Cruzar a la otra orilla.
(Las muertes simbólicas en la adolescencia)
Por Mariana Osorio Gumá
La adolescencia es un viaje hacia otra orilla, durante el cual el viajero sufre profundas transformaciones que implican trabajos, riesgos psíquicos y físicos inevitables. El logro o el fracaso de ese pasaje, de esa transición, dependerá en gran medida de la sensibilidad, fragilidad y fuerza del adolescente mismo; es decir, de los entretejidos de la historia personal de donde se sostiene como sujeto. Se trata de una travesía durante la cual son ineludibles experiencias que, simbólicamente, implican a la muerte. Muertes simbólicas en el sentido de una metamorfosis identitaria que trastoca, desde los fundamentos mismos, a la existencia. Son pruebas difíciles y no sólo para el joven en juego: también para los adultos que, en el mejor de los casos lo acompañan, cuando pueden. Durante el recorrido hacia la otra orilla, en ocasiones, las fronteras entre lo simbólico y lo real se desdibujan o se confunden. Y es tarea, nada simple para el clínico, detectar las diferencias, discernir los registros para permitir a los involucrados no sucumbir a los embates de una navegación que transitará obligatoriamente entre Escila y Caribdis.

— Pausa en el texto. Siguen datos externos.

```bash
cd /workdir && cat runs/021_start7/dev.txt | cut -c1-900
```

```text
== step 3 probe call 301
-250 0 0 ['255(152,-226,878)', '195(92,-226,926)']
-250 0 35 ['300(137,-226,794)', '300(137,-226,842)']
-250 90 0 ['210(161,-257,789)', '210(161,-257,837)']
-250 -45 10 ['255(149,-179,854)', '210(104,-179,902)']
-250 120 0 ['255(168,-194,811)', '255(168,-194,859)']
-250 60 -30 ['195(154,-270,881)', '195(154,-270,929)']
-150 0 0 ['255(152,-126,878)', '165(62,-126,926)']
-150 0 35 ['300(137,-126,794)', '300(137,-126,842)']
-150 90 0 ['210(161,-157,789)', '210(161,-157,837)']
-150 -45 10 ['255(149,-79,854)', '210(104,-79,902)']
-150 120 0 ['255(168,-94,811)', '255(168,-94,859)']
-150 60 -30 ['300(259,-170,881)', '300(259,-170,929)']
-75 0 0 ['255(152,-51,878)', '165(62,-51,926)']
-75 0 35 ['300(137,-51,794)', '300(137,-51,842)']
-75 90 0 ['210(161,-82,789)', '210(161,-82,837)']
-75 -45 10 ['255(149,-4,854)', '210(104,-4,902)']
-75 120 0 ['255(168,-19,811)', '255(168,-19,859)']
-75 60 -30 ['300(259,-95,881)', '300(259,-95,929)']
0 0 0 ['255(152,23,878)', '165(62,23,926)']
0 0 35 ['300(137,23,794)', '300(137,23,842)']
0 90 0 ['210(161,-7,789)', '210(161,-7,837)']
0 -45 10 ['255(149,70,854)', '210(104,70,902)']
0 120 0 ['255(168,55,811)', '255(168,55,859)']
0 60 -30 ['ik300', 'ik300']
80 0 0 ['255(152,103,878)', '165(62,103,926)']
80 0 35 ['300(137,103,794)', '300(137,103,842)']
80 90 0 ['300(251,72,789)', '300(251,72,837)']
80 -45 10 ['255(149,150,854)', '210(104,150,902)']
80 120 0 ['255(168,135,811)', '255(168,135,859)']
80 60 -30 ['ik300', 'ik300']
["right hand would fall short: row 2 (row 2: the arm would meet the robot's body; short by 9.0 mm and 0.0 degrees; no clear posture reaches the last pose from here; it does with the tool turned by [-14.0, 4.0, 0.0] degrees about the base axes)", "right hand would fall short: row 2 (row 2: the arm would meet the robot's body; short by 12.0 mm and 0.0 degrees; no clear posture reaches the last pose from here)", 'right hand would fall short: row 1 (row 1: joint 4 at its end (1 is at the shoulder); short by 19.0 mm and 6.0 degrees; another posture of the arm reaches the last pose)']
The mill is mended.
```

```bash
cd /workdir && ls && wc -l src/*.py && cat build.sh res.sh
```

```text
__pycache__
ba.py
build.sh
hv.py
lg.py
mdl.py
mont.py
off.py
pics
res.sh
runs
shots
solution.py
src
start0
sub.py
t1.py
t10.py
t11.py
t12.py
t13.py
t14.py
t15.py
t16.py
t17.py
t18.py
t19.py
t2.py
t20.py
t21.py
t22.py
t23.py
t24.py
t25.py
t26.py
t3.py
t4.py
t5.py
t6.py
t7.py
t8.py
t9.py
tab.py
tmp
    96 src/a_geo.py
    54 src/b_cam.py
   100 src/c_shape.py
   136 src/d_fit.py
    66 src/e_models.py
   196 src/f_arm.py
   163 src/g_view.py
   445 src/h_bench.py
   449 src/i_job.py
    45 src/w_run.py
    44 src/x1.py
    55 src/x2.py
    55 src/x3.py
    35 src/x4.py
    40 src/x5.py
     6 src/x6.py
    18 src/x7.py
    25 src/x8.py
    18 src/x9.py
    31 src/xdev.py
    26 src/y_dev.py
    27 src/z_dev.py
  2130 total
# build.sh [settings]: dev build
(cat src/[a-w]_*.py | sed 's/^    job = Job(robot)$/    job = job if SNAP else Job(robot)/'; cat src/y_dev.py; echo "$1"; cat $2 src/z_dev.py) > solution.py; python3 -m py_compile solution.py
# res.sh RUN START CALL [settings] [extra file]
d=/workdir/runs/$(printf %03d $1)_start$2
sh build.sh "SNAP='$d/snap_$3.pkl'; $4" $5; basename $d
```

Como sea, el viajero tendrá que llevar en su cargamento toda su voluntad de vivir: toda la fuerza del deseo de llegar al futuro. Voluntad y fuerzas que son combustible para afrontar la muerte simbólica que es, nada menos, que la muerte de la infancia.
Durante este complejo paso, repleto de escollos y extraños laberintos, las modalidades del acompañamiento que el ambiente otorga al adolescente en transición, se vuelven vitales. No es casual que una psicoanalista como Francoise Dolto haya comparado este momento de la vida del hombre con la época en que las langostas pierden su caparazón para cambiarlo por otro. La langosta queda desnuda, en carne viva, de cierto modo. Se trata de un momento sumamente vulnerable, donde cualquier ataque venido desde afuera dejará marcas indelebles en la piel psíquica del sujeto.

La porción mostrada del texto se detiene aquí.